To hear Trout working his Stratocaster live and in person is to fully comprehend the irony of his current situation. A near-legend to European blues fans, he's barely a footnote to most U.S. blues fans. Anyone who sits through a couple Trout sets in a blues club realizes that his relative anonymity on this side of the Atlantic is ridiculous. When Walter fires up his axe, what follows is nothing short of a revelation. He flies like Stevie Ray Vaughan did. He's got Buddy Guy's inventiveness and flash, Eric Clapton's technique and savvy, Roy Buchanan's fire, and, most importantly, Walter Trout's heart.
During his second set at Tony's, Trout told the crowd that Bob Dylan is the musician who inspired him to take up the guitar. Backstage after the gig, however, he added that hearing Mike Bloomfield on the first Paul Butterfield Blues Band album was the epiphany that led him to take up electric guitar. "I heard Bloomfield, and I was gone, man. That was it. I said to myself, 'that's what I want to do with my life.'
"When I was a teenager, people were always saying, 'Yeah, you're really good on that guitar. But what if it doesn't work out?' I always told them that I guess that would mean I'd be playing the guitar in some corner bar when I was 50 years old. So what? I knew that this was what I was meant to do, and I was gonna do it no matter what."
"I'm an American. I want to be recognized by my own people."
Trout's determination led him to California, where he still makes his home with his Danish wife, Marie, and their two sons. He worked as a sideman for such artists as Big Mama Thornton, John Lee Hooker, and Percy Mayfield. A John Mayall gig got him to Europe, where he landed a record deal with Elektra Denmark.

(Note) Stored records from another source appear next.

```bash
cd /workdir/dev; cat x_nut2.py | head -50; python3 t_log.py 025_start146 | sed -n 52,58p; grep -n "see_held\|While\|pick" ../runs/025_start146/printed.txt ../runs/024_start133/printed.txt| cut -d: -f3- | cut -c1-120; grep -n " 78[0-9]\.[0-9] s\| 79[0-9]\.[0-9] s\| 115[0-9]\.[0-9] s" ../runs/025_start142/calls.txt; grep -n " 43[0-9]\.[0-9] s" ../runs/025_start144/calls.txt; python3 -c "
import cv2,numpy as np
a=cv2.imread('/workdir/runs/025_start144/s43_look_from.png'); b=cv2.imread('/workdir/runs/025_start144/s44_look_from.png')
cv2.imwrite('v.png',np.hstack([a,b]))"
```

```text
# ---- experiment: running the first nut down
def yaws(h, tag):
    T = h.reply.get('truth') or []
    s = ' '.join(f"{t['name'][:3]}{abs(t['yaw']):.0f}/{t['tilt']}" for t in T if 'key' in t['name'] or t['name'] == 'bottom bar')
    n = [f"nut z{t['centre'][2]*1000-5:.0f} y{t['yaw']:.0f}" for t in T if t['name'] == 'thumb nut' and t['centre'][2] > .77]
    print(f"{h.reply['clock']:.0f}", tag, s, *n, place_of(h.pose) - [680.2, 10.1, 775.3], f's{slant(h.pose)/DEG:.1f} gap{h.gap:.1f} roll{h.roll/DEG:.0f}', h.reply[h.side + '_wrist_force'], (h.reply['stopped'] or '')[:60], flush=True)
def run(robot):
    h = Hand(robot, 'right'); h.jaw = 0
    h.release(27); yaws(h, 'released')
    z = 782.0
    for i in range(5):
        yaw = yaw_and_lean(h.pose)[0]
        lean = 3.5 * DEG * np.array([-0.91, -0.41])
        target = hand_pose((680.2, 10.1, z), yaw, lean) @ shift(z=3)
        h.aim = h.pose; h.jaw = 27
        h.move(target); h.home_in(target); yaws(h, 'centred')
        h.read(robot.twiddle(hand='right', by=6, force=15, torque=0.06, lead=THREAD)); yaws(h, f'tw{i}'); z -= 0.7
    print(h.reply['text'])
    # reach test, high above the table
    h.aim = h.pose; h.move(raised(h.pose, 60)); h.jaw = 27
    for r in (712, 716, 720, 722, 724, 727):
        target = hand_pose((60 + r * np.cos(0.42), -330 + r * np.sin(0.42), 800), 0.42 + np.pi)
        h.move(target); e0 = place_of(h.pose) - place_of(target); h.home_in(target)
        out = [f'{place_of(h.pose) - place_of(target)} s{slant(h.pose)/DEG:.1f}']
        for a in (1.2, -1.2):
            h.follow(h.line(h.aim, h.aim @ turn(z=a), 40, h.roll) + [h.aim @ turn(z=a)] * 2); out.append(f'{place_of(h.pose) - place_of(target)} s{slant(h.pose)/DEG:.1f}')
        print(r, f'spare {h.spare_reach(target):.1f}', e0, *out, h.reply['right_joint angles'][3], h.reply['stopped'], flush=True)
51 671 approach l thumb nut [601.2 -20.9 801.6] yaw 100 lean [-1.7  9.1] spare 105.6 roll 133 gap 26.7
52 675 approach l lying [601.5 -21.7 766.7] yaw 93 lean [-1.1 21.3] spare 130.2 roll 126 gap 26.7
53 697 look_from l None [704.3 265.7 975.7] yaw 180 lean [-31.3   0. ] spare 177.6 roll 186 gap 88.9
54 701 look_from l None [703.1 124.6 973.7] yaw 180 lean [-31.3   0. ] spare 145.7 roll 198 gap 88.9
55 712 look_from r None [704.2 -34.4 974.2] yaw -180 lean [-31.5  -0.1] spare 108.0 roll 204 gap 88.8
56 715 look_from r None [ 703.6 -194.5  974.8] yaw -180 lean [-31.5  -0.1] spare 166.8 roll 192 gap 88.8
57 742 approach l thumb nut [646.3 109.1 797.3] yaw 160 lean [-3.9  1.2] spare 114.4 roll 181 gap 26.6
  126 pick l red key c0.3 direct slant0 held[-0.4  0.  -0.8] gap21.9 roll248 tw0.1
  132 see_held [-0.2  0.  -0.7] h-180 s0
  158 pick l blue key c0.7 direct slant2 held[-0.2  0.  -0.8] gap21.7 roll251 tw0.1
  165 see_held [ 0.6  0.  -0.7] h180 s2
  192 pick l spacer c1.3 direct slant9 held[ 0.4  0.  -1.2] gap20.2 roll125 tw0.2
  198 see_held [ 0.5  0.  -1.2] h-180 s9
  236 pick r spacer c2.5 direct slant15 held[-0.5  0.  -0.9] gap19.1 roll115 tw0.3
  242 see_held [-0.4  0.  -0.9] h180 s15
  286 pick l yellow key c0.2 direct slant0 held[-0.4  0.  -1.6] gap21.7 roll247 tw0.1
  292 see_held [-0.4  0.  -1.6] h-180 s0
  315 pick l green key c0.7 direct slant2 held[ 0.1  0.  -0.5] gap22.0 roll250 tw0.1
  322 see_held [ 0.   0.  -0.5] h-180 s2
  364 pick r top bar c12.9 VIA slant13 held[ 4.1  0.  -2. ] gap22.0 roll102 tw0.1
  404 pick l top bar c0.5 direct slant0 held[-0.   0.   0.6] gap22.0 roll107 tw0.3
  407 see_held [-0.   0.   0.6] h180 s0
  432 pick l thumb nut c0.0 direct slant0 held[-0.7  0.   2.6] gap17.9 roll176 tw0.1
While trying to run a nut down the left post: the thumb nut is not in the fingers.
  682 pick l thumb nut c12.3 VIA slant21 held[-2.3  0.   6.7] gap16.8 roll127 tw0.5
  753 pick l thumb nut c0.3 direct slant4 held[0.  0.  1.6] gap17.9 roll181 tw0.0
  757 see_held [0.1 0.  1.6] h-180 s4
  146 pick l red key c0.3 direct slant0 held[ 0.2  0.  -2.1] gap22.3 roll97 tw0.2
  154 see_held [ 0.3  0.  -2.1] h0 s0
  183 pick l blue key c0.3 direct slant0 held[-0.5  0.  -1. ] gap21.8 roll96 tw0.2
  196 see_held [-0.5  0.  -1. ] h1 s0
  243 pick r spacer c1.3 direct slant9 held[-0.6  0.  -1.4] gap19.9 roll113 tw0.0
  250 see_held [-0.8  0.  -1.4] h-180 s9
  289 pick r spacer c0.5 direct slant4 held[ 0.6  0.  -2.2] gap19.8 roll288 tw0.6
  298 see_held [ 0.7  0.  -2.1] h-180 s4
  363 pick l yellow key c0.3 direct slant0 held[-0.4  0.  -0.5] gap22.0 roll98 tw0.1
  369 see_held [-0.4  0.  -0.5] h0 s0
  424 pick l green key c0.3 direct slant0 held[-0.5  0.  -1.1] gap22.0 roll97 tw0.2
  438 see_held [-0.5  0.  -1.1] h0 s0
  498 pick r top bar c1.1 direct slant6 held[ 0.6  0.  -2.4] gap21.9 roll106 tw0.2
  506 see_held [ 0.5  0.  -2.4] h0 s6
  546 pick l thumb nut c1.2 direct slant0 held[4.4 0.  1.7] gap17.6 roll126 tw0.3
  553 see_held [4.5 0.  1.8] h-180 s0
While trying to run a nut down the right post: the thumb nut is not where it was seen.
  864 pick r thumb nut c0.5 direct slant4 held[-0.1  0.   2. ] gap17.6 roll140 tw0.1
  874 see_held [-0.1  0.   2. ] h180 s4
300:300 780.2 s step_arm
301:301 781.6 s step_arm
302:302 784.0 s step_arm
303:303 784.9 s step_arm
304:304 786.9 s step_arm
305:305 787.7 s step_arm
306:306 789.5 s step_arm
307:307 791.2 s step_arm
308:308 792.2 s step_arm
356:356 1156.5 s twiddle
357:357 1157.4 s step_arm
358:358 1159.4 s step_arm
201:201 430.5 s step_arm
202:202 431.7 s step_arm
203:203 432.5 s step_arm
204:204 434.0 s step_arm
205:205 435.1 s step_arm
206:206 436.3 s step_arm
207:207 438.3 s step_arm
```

Today, Trout can't walk down the street in any major city in western Europe without people dogging him for his autograph. Then he flies home to America, where nobody knows his music. Ruf Records, which has released Trout's two most recent albums in the U.S. (including his new album, Livin' Every Day), means to wise-up the American blues audience. The label has Trout on a 42-city summer tour. It's Trout time in bluesland U.S.A. "I'm an American," Trout said. "I want to be recognized by my own people. I've thought about moving to Europe, but my wife says if I can't sit on the beach under a palm tree reading the L.A. Times every day I'll go crazy in two months. I know she's right. Besides, I won't give up on my own country."